16.5 Relationship of the Parties. The Parties to this Agreement are independent contractors, and nothing contained in this Agreement shall be deemed or construed to create a partnership, joint venture, employment, franchise, agency or fiduciary relationship between the Parties.
16.6 Amendment; Waiver. Except as otherwise expressly provided in this Agreement, no amendment to this Agreement shall be effective unless made in writing and executed by an authorized representative of each Party. A Party’s failure to exercise, or delay in exercising, any right, power, privilege or remedy under this Agreement shall not (a) operate as a waiver thereof or (b) operate as a waiver of any other right, power, privilege or remedy. A waiver will be effective only upon the written consent of the Party granting such waiver.

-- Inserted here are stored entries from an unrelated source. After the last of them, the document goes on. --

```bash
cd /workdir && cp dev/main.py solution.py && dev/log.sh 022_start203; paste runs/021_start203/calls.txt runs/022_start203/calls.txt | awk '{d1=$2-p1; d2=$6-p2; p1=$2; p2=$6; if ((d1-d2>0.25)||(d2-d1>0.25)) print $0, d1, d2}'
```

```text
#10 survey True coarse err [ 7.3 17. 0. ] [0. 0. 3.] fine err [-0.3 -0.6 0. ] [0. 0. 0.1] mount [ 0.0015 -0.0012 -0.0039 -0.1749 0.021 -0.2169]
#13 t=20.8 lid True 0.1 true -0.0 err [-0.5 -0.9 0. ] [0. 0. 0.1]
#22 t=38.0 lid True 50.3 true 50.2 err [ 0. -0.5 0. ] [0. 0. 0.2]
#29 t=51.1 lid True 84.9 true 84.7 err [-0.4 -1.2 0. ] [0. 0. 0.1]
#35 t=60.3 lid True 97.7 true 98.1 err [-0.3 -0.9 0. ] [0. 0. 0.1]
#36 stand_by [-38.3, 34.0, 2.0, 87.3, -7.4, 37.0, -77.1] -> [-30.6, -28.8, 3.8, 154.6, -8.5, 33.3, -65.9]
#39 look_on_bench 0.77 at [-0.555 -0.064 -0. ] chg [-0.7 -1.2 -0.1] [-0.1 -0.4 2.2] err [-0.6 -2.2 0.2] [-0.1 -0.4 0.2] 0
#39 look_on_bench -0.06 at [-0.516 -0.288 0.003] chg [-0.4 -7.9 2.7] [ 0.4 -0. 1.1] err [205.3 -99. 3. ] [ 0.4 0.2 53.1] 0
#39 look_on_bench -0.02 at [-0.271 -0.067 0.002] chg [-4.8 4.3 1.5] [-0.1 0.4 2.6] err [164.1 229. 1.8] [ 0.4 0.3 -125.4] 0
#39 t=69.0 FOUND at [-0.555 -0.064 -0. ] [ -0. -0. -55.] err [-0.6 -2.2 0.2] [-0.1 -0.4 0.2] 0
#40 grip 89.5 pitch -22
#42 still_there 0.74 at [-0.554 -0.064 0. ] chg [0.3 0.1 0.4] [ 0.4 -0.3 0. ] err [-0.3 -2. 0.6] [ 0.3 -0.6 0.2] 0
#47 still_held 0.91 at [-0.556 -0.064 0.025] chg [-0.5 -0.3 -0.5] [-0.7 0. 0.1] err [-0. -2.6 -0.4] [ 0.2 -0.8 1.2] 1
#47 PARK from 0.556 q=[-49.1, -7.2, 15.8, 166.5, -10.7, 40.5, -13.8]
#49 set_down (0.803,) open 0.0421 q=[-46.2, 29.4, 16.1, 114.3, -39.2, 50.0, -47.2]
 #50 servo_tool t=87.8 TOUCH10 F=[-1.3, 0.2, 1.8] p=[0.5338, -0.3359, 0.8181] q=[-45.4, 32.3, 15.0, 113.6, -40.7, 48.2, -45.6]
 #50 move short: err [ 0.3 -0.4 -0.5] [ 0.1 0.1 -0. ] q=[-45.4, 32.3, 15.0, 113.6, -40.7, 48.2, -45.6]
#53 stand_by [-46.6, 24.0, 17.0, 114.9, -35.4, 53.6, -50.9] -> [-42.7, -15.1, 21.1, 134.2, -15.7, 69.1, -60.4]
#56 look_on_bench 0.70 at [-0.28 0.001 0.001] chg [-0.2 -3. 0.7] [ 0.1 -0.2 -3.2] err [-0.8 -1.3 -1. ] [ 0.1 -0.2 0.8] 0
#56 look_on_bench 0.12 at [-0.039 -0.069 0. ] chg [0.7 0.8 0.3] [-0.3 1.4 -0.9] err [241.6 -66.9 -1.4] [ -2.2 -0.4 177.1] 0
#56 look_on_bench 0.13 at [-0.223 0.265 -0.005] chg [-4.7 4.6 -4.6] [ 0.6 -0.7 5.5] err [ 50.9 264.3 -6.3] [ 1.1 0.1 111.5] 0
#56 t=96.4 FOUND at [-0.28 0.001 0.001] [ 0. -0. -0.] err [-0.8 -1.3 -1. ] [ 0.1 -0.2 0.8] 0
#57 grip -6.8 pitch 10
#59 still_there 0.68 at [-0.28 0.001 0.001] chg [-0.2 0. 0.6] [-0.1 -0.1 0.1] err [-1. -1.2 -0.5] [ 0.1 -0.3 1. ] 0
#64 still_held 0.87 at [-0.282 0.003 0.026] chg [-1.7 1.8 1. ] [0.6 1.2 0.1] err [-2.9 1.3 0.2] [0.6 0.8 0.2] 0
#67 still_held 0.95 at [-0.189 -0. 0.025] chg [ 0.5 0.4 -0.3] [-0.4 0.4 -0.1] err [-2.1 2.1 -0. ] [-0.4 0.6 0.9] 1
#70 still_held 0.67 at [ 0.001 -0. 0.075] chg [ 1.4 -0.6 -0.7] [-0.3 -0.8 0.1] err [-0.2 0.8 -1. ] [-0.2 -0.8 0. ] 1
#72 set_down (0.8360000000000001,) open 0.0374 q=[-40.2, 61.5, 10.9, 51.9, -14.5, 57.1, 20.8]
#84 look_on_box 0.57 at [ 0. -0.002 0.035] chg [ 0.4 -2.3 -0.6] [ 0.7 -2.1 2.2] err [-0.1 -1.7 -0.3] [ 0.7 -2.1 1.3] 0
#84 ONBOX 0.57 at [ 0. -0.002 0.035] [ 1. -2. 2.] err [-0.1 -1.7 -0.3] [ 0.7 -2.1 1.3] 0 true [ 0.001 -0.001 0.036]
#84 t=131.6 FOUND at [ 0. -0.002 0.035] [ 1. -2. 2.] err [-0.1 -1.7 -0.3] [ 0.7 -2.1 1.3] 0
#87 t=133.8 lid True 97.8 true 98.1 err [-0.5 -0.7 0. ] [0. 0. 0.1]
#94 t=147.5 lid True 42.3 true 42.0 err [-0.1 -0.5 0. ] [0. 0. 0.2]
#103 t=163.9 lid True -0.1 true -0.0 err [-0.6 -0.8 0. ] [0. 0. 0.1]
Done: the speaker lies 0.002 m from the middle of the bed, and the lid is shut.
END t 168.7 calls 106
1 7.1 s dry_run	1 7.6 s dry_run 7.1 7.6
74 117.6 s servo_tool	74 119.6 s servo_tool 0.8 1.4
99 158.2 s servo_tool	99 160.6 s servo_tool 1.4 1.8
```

16.7 Construction; Captions. Each Party acknowledges that it participated in the negotiation and preparation of this Agreement and that it had the opportunity to consult with an attorney of its choice in connection therewith. Ambiguities, if any, in this Agreement shall not be construed against either Party, irrespective of which Party may be deemed to have drafted the Agreement or authorized the ambiguous provision. Capitalized terms defined in the singular shall include the plural and vice versa. The terms “includes” and “including” mean “includes, without limitation,” and “including, without limitation,” respectively. Titles, headings and other captions are for convenience only and shall not affect the meaning or interpretation of this Agreement.
16.8 Severability. If any of the provisions of this Agreement are held to be illegal, invalid or unenforceable, such illegal, invalid or unenforceable provisions shall be replaced by legal, valid and enforceable provisions that will achieve to the maximum extent possible the intent of the Parties, and the other provisions of this Agreement shall remain in full force and effect.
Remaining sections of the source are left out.